Upgrader Serves Surface and Insitu Projects (Illustration courtesy of Canadian Natural Resources Ltd.)

     In-situ methods make more economic sense for deposits covered by more than 75 m of overburden. Two of the most common are cyclic steam stimulation (CSS), also known as "huff and puff," and steam assisted gravity drainage (SAGD). Imperial Oil Ltd. first found commercial success with CSS in 1985 at its Cold Lake site. SAGD is a newer technology. Alberta Energy Co. built the first commercial-scale SAGD plant at Foster Creek in the fall of 2001.

SAGD HEATS BITUMEN WITH INJECTED STEAM (TOP) AND COLLECTS IT AS IT FLOWS INTO SLOTTED LINER. (Illustration courtesy of Petroleum Communication Foundation)

CSS PROCEEDS IN STAGES, INJECTING STEAM, SOAKING TO HEAT VISCOUS OIL AND PUMPING TO SURFACE. (Illustration courtesy of Petroleum Communication Foundation)

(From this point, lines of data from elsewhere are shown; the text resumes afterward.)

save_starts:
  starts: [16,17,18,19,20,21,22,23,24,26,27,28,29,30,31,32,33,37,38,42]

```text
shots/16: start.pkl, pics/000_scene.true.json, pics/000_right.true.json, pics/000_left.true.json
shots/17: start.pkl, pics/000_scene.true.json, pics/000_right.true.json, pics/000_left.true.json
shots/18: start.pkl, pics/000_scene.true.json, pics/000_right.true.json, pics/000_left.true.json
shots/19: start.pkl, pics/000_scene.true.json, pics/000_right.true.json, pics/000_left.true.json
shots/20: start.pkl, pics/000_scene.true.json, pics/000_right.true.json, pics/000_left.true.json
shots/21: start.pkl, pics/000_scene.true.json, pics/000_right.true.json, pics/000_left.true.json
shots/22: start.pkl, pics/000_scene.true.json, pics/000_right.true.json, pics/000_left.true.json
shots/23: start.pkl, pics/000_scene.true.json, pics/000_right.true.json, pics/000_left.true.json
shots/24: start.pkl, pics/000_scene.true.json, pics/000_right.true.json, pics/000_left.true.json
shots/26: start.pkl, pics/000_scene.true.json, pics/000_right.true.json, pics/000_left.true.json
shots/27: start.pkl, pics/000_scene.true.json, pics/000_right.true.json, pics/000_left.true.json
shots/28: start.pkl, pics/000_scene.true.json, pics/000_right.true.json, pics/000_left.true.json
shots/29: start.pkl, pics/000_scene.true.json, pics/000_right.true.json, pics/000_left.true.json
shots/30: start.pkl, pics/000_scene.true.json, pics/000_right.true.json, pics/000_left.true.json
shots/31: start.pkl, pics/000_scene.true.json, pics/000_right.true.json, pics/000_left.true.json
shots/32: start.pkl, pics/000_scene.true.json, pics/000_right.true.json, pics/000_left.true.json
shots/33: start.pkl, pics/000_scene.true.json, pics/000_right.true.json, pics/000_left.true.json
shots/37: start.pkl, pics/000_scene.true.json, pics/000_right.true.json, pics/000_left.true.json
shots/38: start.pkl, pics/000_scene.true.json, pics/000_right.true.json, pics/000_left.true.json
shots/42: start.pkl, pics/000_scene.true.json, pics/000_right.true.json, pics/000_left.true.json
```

     Both technologies require construction of well pads and extensive water-treatment facilities. "An in-situ project is mainly a water-treatment plant," says Derek Baker, operations vice president for Suncor's new Firebag in-situ development. The operation requires a steam generator, a plant to separate the heavy oil and water emulsion that is pumped to the surface and facilities to clean the water before it is recycled through the steam generator. A pipeline transports the heavy oil to the same upgrader that serves the surface mine, and another pipeline delivers the upgraded product to refineries farther south.

     In addition to the processing and support facilities, utility infrastructure must be expanded: roads, bridges and work force housing are required for remote locations. Most major oil-sands projects include an onsite cogeneration plant.